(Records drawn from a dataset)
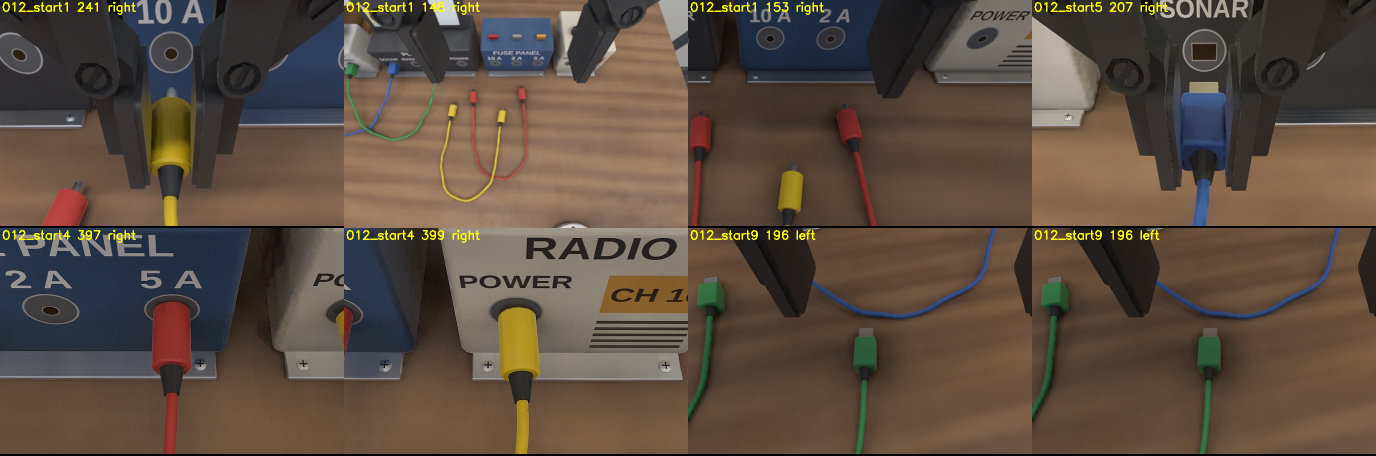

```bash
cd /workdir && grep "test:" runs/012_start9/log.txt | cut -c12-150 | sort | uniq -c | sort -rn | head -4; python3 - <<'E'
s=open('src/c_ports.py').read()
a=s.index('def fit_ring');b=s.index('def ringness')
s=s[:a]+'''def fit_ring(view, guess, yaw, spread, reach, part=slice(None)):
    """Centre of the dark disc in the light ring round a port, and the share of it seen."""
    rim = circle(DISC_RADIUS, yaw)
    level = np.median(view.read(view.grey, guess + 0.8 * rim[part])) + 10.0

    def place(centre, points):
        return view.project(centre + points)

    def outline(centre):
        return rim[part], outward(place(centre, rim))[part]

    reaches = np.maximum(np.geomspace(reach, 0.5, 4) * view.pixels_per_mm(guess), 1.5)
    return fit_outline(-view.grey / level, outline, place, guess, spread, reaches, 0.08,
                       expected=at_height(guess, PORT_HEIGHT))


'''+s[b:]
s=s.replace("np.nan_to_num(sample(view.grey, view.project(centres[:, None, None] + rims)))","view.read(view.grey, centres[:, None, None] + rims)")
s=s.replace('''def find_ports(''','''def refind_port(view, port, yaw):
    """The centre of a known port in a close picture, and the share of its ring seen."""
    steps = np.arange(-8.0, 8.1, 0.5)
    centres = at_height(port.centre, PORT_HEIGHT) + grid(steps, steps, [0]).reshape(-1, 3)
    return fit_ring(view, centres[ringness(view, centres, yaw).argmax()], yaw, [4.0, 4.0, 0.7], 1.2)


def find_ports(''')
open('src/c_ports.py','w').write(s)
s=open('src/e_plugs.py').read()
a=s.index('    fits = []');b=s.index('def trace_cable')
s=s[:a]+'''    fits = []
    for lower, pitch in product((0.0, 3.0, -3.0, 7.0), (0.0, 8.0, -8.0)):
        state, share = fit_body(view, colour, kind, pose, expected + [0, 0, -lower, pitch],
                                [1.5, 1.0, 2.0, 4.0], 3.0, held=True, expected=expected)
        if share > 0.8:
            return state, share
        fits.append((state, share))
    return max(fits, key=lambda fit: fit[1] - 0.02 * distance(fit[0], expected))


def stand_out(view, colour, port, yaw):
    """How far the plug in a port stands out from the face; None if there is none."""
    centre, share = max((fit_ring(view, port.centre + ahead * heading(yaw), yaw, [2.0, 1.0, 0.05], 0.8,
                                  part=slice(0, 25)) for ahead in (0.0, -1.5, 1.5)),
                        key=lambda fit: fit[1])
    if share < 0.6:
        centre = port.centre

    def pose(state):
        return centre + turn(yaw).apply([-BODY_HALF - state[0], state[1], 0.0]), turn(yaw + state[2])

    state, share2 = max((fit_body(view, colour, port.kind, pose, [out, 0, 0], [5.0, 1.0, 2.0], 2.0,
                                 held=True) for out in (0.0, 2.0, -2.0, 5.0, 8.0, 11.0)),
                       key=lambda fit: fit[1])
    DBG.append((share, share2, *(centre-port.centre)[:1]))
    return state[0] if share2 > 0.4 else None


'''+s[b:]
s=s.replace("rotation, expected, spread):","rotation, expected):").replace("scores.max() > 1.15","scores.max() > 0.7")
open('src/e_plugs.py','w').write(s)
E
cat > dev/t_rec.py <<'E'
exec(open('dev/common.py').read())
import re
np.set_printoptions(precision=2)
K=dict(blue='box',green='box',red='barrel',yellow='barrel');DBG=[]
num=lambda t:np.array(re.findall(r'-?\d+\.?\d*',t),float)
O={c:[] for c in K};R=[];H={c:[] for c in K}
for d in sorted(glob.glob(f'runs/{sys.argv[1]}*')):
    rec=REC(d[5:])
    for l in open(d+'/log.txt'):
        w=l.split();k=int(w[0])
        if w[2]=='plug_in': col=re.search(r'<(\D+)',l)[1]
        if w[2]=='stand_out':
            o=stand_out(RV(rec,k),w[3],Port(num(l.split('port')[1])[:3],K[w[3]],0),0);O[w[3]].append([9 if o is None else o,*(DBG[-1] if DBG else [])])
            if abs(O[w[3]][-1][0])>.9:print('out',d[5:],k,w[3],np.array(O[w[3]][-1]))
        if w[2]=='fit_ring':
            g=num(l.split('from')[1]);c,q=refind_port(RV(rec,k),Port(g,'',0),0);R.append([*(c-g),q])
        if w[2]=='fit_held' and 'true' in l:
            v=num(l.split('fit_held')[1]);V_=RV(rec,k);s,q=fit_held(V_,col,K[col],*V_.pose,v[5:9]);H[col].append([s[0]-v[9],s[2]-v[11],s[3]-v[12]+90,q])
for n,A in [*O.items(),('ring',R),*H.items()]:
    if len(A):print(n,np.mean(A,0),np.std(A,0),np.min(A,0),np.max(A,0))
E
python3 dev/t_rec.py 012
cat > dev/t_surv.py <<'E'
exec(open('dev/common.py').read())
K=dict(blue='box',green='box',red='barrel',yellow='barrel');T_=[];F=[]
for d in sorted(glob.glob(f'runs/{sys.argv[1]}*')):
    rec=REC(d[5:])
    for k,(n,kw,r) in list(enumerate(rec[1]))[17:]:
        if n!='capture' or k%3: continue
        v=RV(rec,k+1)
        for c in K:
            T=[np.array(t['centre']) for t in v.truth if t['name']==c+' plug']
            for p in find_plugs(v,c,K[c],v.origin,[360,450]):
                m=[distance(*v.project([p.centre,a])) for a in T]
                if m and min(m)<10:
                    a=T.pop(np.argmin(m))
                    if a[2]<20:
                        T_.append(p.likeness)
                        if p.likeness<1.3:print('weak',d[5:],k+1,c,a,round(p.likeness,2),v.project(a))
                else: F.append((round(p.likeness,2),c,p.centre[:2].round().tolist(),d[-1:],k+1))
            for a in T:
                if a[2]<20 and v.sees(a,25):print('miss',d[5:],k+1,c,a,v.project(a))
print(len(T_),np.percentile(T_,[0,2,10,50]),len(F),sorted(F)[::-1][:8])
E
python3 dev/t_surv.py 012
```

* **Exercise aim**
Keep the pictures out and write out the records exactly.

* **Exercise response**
```bash
cd /workdir && grep "test:" runs/012_start9/log.txt | cut -c12-150 | sort | uniq -c | sort -rn | head -4; python3 - <<'E'
s=open('src/c_ports.py').read()
a=s.index('def fit_ring');b=s.index('def ringness')
s=s[:a]+'''def fit_ring(view, guess, yaw, spread, reach, part=slice(None)):
    """Centre of the dark disc in the light ring round a port, and the share of it seen."""
    rim = circle(DISC_RADIUS, yaw)
    level = np.median(view.read(view.grey, guess + 0.8 * rim[part])) + 10.0

    def place(centre, points):
        return view.project(centre + points)

    def outline(centre):
        return rim[part], outward(place(centre, rim))[part]

    reaches = np.maximum(np.geomspace(reach, 0.5, 4) * view.pixels_per_mm(guess), 1.5)
    return fit_outline(-view.grey / level, outline, place, guess, spread, reaches, 0.08,
                       expected=at_height(guess, PORT_HEIGHT))


'''+s[b:]
s=s.replace("np.nan_to_num(sample(view.grey, view.project(centres[:, None, None] + rims)))","view.read(view.grey, centres[:, None, None] + rims)")
s=s.replace('''def find_ports(''','''def refind_port(view, port, yaw):
    """The centre of a known port in a close picture, and the share of its ring seen."""
    steps = np.arange(-8.0, 8.1, 0.5)
    centres = at_height(port.centre, PORT_HEIGHT) + grid(steps, steps, [0]).reshape(-1, 3)
    return fit_ring(view, centres[ringness(view, centres, yaw).argmax()], yaw, [4.0, 4.0, 0.7], 1.2)


def find_ports(''')
open('src/c_ports.py','w').write(s)
s=open('src/e_plugs.py').read()
a=s.index('    fits = []');b=s.index('def trace_cable')
s=s[:a]+'''    fits = []
    for lower, pitch in product((0.0, 3.0, -3.0, 7.0), (0.0, 8.0, -8.0)):
        state, share = fit_body(view, colour, kind, pose, expected + [0, 0, -lower, pitch],
                                [1.5, 1.0, 2.0, 4.0], 3.0, held=True, expected=expected)
        if share > 0.8:
            return state, share
        fits.append((state, share))
    return max(fits, key=lambda fit: fit[1] - 0.02 * distance(fit[0], expected))


def stand_out(view, colour, port, yaw):
    """How far the plug in a port stands out from the face; None if there is none."""
    centre, share = max((fit_ring(view, port.centre + ahead * heading(yaw), yaw, [2.0, 1.0, 0.05], 0.8,
                                  part=slice(0, 25)) for ahead in (0.0, -1.5, 1.5)),
                        key=lambda fit: fit[1])
    if share < 0.6:
        centre = port.centre

    def pose(state):
        return centre + turn(yaw).apply([-BODY_HALF - state[0], state[1], 0.0]), turn(yaw + state[2])

    state, share2 = max((fit_body(view, colour, port.kind, pose, [out, 0, 0], [5.0, 1.0, 2.0], 2.0,
                                 held=True) for out in (0.0, 2.0, -2.0, 5.0, 8.0, 11.0)),
                       key=lambda fit: fit[1])
    DBG.append((share, share2, *(centre-port.centre)[:1]))
    return state[0] if share2 > 0.4 else None


'''+s[b:]
s=s.replace("rotation, expected, spread):","rotation, expected):").replace("scores.max() > 1.15","scores.max() > 0.7")
open('src/e_plugs.py','w').write(s)
E
cat > dev/t_rec.py <<'E'
exec(open('dev/common.py').read())
import re
np.set_printoptions(precision=2)
K=dict(blue='box',green='box',red='barrel',yellow='barrel');DBG=[]
num=lambda t:np.array(re.findall(r'-?\d+\.?\d*',t),float)
O={c:[] for c in K};R=[];H={c:[] for c in K}
for d in sorted(glob.glob(f'runs/{sys.argv[1]}*')):
    rec=REC(d[5:])
    for l in open(d+'/log.txt'):
        w=l.split();k=int(w[0])
        if w[2]=='plug_in': col=re.search(r'<(\D+)',l)[1]
        if w[2]=='stand_out':
            o=stand_out(RV(rec,k),w[3],Port(num(l.split('port')[1])[:3],K[w[3]],0),0);O[w[3]].append([9 if o is None else o,*(DBG[-1] if DBG else [])])
            if abs(O[w[3]][-1][0])>.9:print('out',d[5:],k,w[3],np.array(O[w[3]][-1]))
        if w[2]=='fit_ring':
            g=num(l.split('from')[1]);c,q=refind_port(RV(rec,k),Port(g,'',0),0);R.append([*(c-g),q])
        if w[2]=='fit_held' and 'true' in l:
            v=num(l.split('fit_held')[1]);V_=RV(rec,k);s,q=fit_held(V_,col,K[col],*V_.pose,v[5:9]);H[col].append([s[0]-v[9],s[2]-v[11],s[3]-v[12]+90,q])
for n,A in [*O.items(),('ring',R),*H.items()]:
    if len(A):print(n,np.mean(A,0),np.std(A,0),np.min(A,0),np.max(A,0))
E
python3 dev/t_rec.py 012
cat > dev/t_surv.py <<'E'
exec(open('dev/common.py').read())
K=dict(blue='box',green='box',red='barrel',yellow='barrel');T_=[];F=[]
for d in sorted(glob.glob(f'runs/{sys.argv[1]}*')):
    rec=REC(d[5:])
    for k,(n,kw,r) in list(enumerate(rec[1]))[17:]:
        if n!='capture' or k%3: continue
        v=RV(rec,k+1)
        for c in K:
            T=[np.array(t['centre']) for t in v.truth if t['name']==c+' plug']
            for p in find_plugs(v,c,K[c],v.origin,[360,450]):
                m=[distance(*v.project([p.centre,a])) for a in T]
                if m and min(m)<10:
                    a=T.pop(np.argmin(m))
                    if a[2]<20:
                        T_.append(p.likeness)
                        if p.likeness<1.3:print('weak',d[5:],k+1,c,a,round(p.likeness,2),v.project(a))
                else: F.append((round(p.likeness,2),c,p.centre[:2].round().tolist(),d[-1:],k+1))
            for a in T:
                if a[2]<20 and v.sees(a,25):print('miss',d[5:],k+1,c,a,v.project(a))
print(len(T_),np.percentile(T_,[0,2,10,50]),len(F),sorted(F)[::-1][:8])
E
python3 dev/t_surv.py 012
```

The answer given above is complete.